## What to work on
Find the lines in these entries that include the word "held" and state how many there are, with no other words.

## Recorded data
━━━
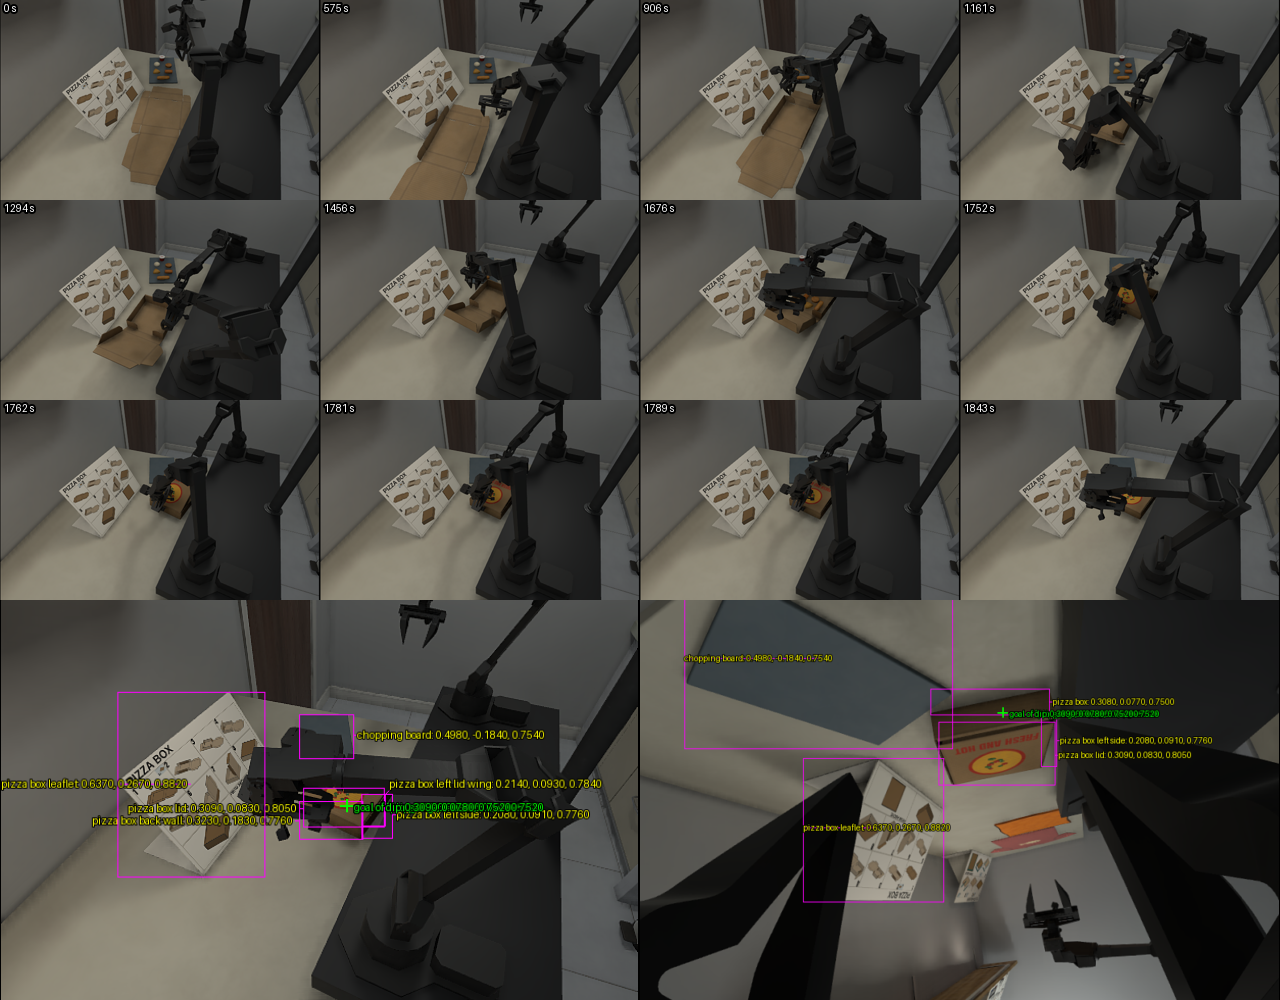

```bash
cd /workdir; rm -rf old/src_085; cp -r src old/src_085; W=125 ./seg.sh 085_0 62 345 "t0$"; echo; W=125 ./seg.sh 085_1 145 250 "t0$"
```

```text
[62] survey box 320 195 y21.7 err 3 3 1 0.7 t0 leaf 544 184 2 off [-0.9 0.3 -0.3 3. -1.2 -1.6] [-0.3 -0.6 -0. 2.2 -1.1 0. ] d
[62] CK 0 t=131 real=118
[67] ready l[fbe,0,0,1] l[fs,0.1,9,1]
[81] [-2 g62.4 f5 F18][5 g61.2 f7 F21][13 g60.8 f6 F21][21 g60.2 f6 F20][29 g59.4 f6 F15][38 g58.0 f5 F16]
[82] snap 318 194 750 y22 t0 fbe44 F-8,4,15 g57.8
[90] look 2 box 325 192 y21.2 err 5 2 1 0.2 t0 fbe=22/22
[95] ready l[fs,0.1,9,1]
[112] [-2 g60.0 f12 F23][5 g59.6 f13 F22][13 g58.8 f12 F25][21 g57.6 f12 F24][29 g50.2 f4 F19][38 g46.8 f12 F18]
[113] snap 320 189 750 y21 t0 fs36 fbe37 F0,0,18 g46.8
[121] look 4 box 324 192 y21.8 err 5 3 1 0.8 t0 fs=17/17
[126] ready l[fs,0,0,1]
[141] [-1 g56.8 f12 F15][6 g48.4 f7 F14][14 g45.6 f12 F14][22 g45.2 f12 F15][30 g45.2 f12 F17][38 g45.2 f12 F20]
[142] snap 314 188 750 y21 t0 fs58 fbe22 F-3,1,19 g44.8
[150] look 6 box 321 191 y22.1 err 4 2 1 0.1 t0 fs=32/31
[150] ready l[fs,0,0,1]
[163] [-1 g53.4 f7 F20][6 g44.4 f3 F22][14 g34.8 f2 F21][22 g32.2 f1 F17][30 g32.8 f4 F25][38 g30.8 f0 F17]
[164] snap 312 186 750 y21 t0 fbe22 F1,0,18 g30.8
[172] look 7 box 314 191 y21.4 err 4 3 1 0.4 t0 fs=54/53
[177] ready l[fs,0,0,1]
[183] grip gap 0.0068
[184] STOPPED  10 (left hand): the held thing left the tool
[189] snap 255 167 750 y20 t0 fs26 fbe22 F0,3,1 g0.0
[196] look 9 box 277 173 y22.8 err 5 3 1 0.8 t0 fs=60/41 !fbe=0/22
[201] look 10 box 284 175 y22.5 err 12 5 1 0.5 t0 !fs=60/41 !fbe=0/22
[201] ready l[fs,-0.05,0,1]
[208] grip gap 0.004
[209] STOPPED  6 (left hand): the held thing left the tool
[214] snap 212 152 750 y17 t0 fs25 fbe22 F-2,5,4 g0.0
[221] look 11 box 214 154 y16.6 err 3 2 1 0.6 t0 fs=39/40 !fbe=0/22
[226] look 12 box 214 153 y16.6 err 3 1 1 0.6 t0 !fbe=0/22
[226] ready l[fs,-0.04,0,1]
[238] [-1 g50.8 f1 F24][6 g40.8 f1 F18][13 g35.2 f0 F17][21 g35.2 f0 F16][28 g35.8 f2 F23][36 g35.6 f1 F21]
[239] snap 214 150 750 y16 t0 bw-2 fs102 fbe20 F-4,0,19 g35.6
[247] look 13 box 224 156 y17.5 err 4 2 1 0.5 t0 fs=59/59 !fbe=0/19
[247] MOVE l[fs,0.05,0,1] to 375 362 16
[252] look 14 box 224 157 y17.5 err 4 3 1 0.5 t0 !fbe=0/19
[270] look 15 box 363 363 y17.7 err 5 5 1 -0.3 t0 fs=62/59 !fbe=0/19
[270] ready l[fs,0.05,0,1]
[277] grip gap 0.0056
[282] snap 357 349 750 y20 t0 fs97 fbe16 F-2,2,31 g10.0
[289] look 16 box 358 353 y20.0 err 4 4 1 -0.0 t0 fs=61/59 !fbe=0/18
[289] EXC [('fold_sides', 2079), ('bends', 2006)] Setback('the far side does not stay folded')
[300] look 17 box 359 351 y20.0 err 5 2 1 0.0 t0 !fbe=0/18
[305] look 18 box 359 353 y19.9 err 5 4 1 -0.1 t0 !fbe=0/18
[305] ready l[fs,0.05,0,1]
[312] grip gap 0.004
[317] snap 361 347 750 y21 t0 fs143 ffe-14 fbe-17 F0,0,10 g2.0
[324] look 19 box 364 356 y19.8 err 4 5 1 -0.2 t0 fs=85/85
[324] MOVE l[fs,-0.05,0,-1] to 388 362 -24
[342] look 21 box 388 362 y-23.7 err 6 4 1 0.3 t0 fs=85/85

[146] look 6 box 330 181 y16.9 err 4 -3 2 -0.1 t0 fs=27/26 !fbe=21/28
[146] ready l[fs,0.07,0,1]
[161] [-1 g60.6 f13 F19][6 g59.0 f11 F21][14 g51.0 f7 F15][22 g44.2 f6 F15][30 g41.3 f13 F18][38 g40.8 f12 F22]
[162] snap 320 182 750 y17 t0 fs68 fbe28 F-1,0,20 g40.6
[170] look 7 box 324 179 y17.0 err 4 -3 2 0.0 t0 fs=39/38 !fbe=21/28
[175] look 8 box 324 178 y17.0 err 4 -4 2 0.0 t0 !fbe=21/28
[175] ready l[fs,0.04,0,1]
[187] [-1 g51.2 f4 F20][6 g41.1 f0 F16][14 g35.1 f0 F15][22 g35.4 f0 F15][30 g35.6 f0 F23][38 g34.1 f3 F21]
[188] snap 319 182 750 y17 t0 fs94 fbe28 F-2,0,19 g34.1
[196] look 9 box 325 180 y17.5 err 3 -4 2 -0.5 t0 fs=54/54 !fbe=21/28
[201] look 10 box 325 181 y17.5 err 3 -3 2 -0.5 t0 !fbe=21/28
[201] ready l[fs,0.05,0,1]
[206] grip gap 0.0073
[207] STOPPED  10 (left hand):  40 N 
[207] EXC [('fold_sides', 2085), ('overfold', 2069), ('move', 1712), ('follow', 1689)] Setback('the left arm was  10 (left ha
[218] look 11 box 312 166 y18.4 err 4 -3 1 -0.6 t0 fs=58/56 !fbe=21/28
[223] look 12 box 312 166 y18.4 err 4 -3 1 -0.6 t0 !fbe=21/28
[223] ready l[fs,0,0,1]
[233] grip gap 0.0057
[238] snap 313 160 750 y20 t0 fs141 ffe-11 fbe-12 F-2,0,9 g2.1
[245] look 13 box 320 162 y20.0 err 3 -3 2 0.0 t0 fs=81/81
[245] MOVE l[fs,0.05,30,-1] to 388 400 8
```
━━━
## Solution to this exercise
2